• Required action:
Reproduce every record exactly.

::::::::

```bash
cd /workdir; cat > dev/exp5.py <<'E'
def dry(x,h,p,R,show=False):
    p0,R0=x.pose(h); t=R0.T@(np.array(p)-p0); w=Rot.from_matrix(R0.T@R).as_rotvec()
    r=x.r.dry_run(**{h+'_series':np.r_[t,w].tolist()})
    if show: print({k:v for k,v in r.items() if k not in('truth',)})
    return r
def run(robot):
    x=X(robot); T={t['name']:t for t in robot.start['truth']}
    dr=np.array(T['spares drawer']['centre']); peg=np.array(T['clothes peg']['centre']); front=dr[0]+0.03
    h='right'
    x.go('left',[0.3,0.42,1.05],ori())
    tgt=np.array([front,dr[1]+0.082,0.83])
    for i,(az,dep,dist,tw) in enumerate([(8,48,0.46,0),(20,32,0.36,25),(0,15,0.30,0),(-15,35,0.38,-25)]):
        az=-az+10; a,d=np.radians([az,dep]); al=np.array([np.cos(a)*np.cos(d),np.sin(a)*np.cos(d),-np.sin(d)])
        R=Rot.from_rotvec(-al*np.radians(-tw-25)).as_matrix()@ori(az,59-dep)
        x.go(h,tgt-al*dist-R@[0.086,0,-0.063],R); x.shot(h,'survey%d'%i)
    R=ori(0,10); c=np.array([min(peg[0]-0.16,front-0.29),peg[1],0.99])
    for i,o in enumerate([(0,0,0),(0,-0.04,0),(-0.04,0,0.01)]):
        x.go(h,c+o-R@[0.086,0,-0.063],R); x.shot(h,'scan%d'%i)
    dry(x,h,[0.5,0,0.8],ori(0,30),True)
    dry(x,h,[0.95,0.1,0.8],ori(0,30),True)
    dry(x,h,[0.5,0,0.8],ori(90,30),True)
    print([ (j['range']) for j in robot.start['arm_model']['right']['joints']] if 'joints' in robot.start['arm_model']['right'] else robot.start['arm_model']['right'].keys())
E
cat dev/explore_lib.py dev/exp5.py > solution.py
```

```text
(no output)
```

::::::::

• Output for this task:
```bash
cd /workdir; cat > dev/exp5.py <<'E'
def dry(x,h,p,R,show=False):
    p0,R0=x.pose(h); t=R0.T@(np.array(p)-p0); w=Rot.from_matrix(R0.T@R).as_rotvec()
    r=x.r.dry_run(**{h+'_series':np.r_[t,w].tolist()})
    if show: print({k:v for k,v in r.items() if k not in('truth',)})
    return r
def run(robot):
    x=X(robot); T={t['name']:t for t in robot.start['truth']}
    dr=np.array(T['spares drawer']['centre']); peg=np.array(T['clothes peg']['centre']); front=dr[0]+0.03
    h='right'
    x.go('left',[0.3,0.42,1.05],ori())
    tgt=np.array([front,dr[1]+0.082,0.83])
    for i,(az,dep,dist,tw) in enumerate([(8,48,0.46,0),(20,32,0.36,25),(0,15,0.30,0),(-15,35,0.38,-25)]):
        az=-az+10; a,d=np.radians([az,dep]); al=np.array([np.cos(a)*np.cos(d),np.sin(a)*np.cos(d),-np.sin(d)])
        R=Rot.from_rotvec(-al*np.radians(-tw-25)).as_matrix()@ori(az,59-dep)
        x.go(h,tgt-al*dist-R@[0.086,0,-0.063],R); x.shot(h,'survey%d'%i)
    R=ori(0,10); c=np.array([min(peg[0]-0.16,front-0.29),peg[1],0.99])
    for i,o in enumerate([(0,0,0),(0,-0.04,0),(-0.04,0,0.01)]):
        x.go(h,c+o-R@[0.086,0,-0.063],R); x.shot(h,'scan%d'%i)
    dry(x,h,[0.5,0,0.8],ori(0,30),True)
    dry(x,h,[0.95,0.1,0.8],ori(0,30),True)
    dry(x,h,[0.5,0,0.8],ori(90,30),True)
    print([ (j['range']) for j in robot.start['arm_model']['right']['joints']] if 'joints' in robot.start['arm_model']['right'] else robot.start['arm_model']['right'].keys())
E
cat dev/explore_lib.py dev/exp5.py > solution.py
```

```text
(no output)
```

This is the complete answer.